La victime, un homme d'une quarantaine d'année présent à l'audience, a reconnu son agresseur comme étant "le meneur". "C'est lui qui m'a interpellé", a-t-il dit. "Il m'a donné des coups et avec d'autres, ils m'ont amené dans la mangrove. Ils m'ont dit qu'ils voulaient m'échanger contre Bacar et qu'ils allaient m'envoyer dans une prison d'Anjouan. C'était un cauchemar car sur le moment, on ne peut rien faire. Dans la mangrove, j'ai cru que jamais je n'en sortirais." Il n'a cependant réclamé pour dommages et intérêts qu'un euro symbolique –une décision saluée par l'avocate du prévenu, Fatima Ousseni.

Le prévenu, un Anjouanais déscolarisé très tôt –en CE1- qui vit depuis une quinzaine d'année à Mayotte et qui n'avait jusqu'à présent jamais été condamné, a quant à lui reconnu les faits "à demi-mot" selon le procureur. "Je m'excuse" a-t-il lancé à la barre. "J'étais parti pour acheter un téléphone et j'ai vu des gens s'attrouper. J'y ai participé puis je suis parti", a-t-il indiqué.
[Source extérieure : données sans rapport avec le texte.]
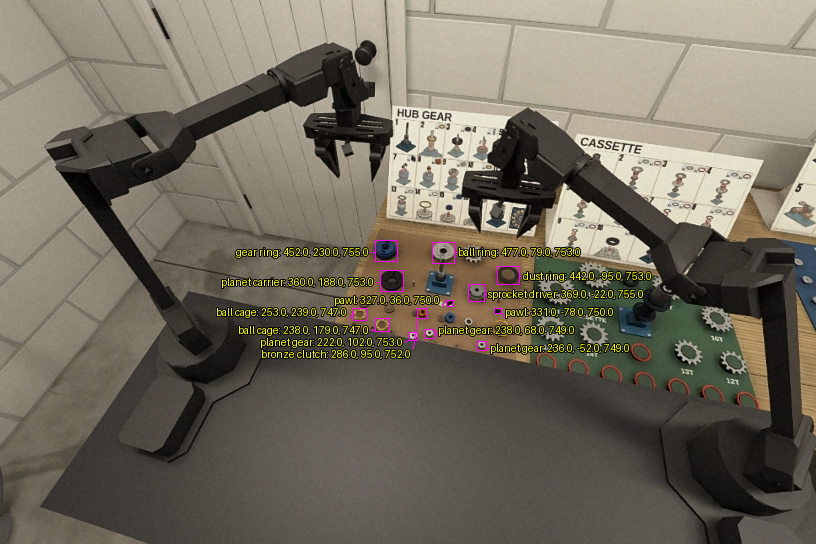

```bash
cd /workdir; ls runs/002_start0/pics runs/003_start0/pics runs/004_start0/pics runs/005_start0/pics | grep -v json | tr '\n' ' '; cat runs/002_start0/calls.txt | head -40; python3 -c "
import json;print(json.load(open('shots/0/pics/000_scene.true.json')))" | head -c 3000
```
- Vous êtes désigné comme le leader", lui a alors lancé le président du Tribunal, M.Sastre.

- J'y étais, mais je ne l'ai pas frappé, et je ne suis pas allé dans la  mangrove. On ne voulait pas se venger, ni faire du mal. C'était spontané, un agissement idiot."

Tandis que le procureur a demandé une peine de 18 mois de prison, son avocate a refusé le qualificatif de "meneur" alors qu'il s'agissait selon elle "d'un mouvement spontané" qui n'avait rien à voir avec ce dont les médias ont parlé. "De quelle direction veut-on parler alors que c'était une révolte d'adolescents !" a-t-elle dénoncé, avant de demander une sanction "modérée".

Comme les trois premiers condamnés dans cette affaire –jugés au lendemain des événements le 28 mars-, et un quatrième jugé vendredi 18 avril, l'accusé a écopé de 14 mois de prison ferme avec mandat de dépôt à l'audience.